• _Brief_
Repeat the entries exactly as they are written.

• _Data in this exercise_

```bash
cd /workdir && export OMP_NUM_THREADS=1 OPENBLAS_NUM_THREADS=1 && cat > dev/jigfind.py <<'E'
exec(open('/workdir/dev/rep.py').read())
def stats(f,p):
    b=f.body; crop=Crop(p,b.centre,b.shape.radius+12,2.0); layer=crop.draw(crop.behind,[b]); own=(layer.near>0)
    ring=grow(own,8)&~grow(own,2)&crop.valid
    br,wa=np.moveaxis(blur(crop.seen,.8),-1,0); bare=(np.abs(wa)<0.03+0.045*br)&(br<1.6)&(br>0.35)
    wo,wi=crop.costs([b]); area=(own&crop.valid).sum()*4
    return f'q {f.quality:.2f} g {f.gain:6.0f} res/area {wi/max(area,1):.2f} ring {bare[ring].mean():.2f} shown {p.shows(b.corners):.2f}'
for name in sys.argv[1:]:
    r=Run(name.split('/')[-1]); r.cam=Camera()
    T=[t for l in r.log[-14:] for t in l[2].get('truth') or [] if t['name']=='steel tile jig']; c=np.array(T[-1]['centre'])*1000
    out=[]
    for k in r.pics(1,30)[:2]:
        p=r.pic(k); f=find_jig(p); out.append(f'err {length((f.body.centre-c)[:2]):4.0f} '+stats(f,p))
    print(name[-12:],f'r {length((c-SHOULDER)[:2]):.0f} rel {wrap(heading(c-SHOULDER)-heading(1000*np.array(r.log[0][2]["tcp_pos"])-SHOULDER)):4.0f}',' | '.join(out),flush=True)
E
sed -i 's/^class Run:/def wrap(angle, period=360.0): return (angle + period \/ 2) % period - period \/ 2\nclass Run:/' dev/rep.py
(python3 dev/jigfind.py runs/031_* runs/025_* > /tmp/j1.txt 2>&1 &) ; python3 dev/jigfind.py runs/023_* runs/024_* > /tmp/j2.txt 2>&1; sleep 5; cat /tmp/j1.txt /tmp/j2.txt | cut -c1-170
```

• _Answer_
```bash
cd /workdir && export OMP_NUM_THREADS=1 OPENBLAS_NUM_THREADS=1 && cat > dev/jigfind.py <<'E'
exec(open('/workdir/dev/rep.py').read())
def stats(f,p):
    b=f.body; crop=Crop(p,b.centre,b.shape.radius+12,2.0); layer=crop.draw(crop.behind,[b]); own=(layer.near>0)
    ring=grow(own,8)&~grow(own,2)&crop.valid
    br,wa=np.moveaxis(blur(crop.seen,.8),-1,0); bare=(np.abs(wa)<0.03+0.045*br)&(br<1.6)&(br>0.35)
    wo,wi=crop.costs([b]); area=(own&crop.valid).sum()*4
    return f'q {f.quality:.2f} g {f.gain:6.0f} res/area {wi/max(area,1):.2f} ring {bare[ring].mean():.2f} shown {p.shows(b.corners):.2f}'
for name in sys.argv[1:]:
    r=Run(name.split('/')[-1]); r.cam=Camera()
    T=[t for l in r.log[-14:] for t in l[2].get('truth') or [] if t['name']=='steel tile jig']; c=np.array(T[-1]['centre'])*1000
    out=[]
    for k in r.pics(1,30)[:2]:
        p=r.pic(k); f=find_jig(p); out.append(f'err {length((f.body.centre-c)[:2]):4.0f} '+stats(f,p))
    print(name[-12:],f'r {length((c-SHOULDER)[:2]):.0f} rel {wrap(heading(c-SHOULDER)-heading(1000*np.array(r.log[0][2]["tcp_pos"])-SHOULDER)):4.0f}',' | '.join(out),flush=True)
E
sed -i 's/^class Run:/def wrap(angle, period=360.0): return (angle + period \/ 2) % period - period \/ 2\nclass Run:/' dev/rep.py
(python3 dev/jigfind.py runs/031_* runs/025_* > /tmp/j1.txt 2>&1 &) ; python3 dev/jigfind.py runs/023_* runs/024_* > /tmp/j2.txt 2>&1; sleep 5; cat /tmp/j1.txt /tmp/j2.txt | cut -c1-170
```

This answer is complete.